Full Readercon Schedule June 26, 2011 – Posted in: Aberrant Normalcy

Here’s my full Readercon schedule.  I’m really looking forward to this year’s con and catching up with everyone there!

Thursday July 14

7:00 PM – Naked City reading at Porter Square Books, Porter Square Cambridge, 25 White St, Cambridge, MA — Not part of Readercon proper, I hope folks can make it out to this reading, which will also feature Kit Reed, Caitlin Kiernan, Jeffrey Ford, Ellen Kushner & John Crowley.

Friday July 15

5:00 PM NH    Steam-powered I & II group reading. Mike Allen, C.S.E. Cooney, Nicole Kornher-Stace, Matthew Kressel, Shira Lipkin, Sonya Taaffe, JoSelle Vanderhooft. Contributors to Steam-powered: Lesbian Steampunk Stories and Steam-powered II: More Lesbian Steampunk Stories read selections from their work.

8:30 PM VT    Reading. Matthew Kressel. Kressel reads a new short story.

Saturday July 16

2:00 PM NH    Beneath Ceaseless Skies/Small Beer Press group reading. Scott H. Andrews, Chris N. Brown, Michael J. DeLuca, Gavin J. Grant, Matthew Kressel, Margaret Ronald. Small Beer Press authors and contributors to Beneath Ceaseless Skies read selections from their work.

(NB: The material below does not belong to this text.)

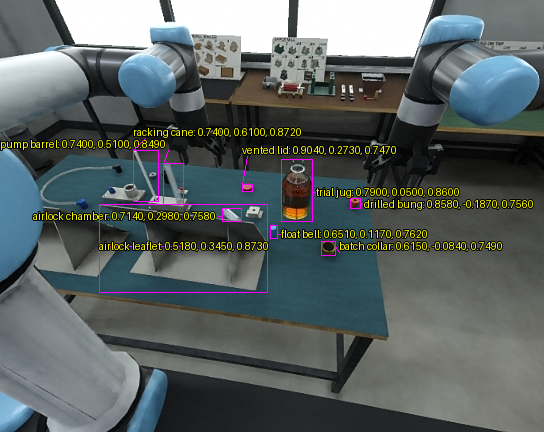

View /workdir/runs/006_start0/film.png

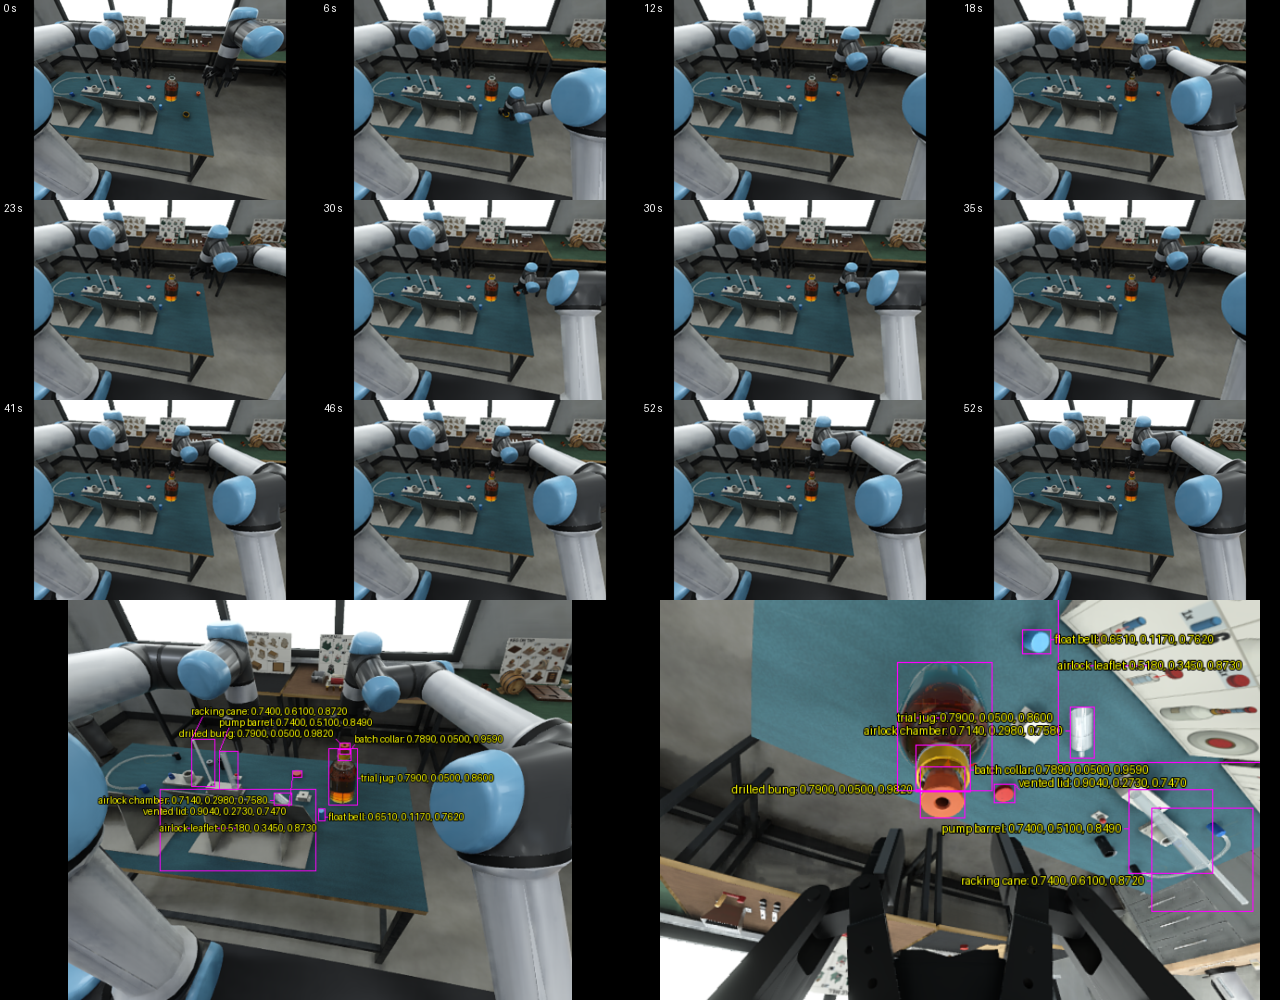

9:00 PM ME    Dybbuks, Golems, Demons, Oy Vey!: Jewish Mythology & Folklore in Speculative Fiction. Steve Berman, Barbara Krasnoff, Matthew Kressel (leader), Shira Lipkin, Faye Ringel. From Rabbi Loew’s golem of Prague to Peter Beagle’s dybbuk of Brooklyn, the literature of Jewish supernatural and fantastic has been a long and rich one. In Jane Yolen’s The Devil’s Arithmetic and Lisa Goldstein’s The Red Magician, the authors use magic and myth to comment on the horrors of the Holocaust and the meaning of tradition. In Michael Chabon’s The Yiddish Policemen’s Union, in alternate-history Alaska, a heroin junkie might be the long-awaited Messiah. We’ll discuss the stories of Rachel Pollack, Benjamin Rosenbaum, Lavie Tidhar, Neil Gaiman, Sonya Taaffe and other writers of Jewish-themed fiction. What is it about Jewish stories of demons, golems, dybbuks and angels, many of them non-canonical, that appeals to writers of speculative fiction? What obscure Jewish myths, like the gargantuan bird Ziz or the miniscule stone-cutting worm Shamir, have yet to be mined (pun intended)?